休憩後のプログラム4曲目は、ブラームス作曲(シェーンベルク編)/ピアノ四重奏曲第1番。第1楽章からうまい。テンポも速い。弦楽器がメロディーをたっぷり歌い込みました。第2楽章は木管楽器のソロがうまい。第3楽章は行進曲風となるAnimato(653小節)のフルートが美しい。第4楽章は893小節からフルートが連符をスラスラと演奏してすばらしい。肝心の聴きどころ1057小節の前にやや乱れたのが残念。
拍手に応えてアンコール。バーンスタイン作曲/シンフォニック・ダンスを演奏。プロローグ〜サムウェア〜スケルツォ〜マンボまでの演奏でした。立ち上がって「マンボ」コール。コントラバスが楽器をまわすなどパフォーマンスも楽しいですが、打楽器ががんばりすぎてドスドスとうるさいのが残念。

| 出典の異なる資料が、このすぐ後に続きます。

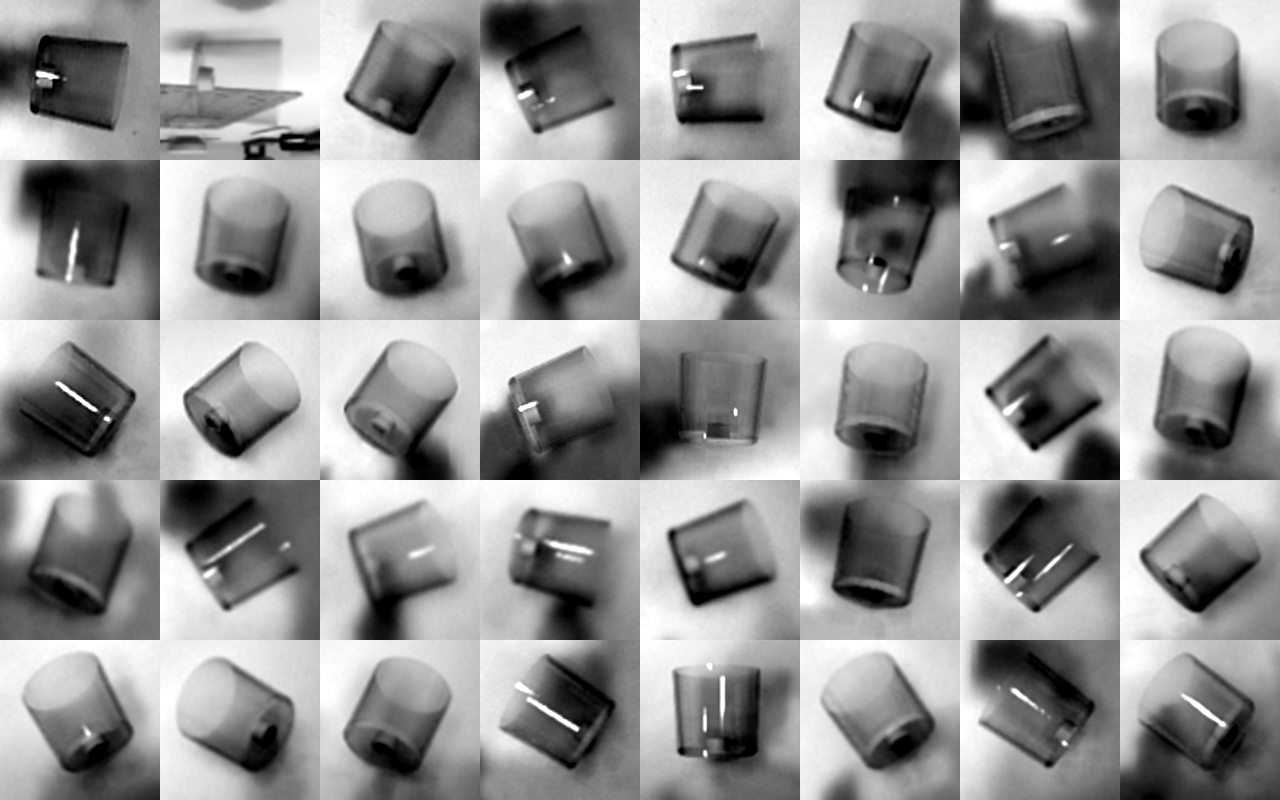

高校生の演奏としてはトップクラスと言えるでしょう。特に木管楽器はレベルが高いです。昨年の創立70周年記念第45回オーケストラ定期演奏会より完成度が高くなりましたが、その理由は今回は曲目が減ったことが挙げられるでしょう(前回は3時間超、今回は2時間超)。高校を卒業した後も、ぜひ大学でも演奏を続けてほしいです。なお、演奏の出来を左右するものではありませんが、男女のバランスは偏りがないほうがいい
でしょう。毎年聴きたいですね。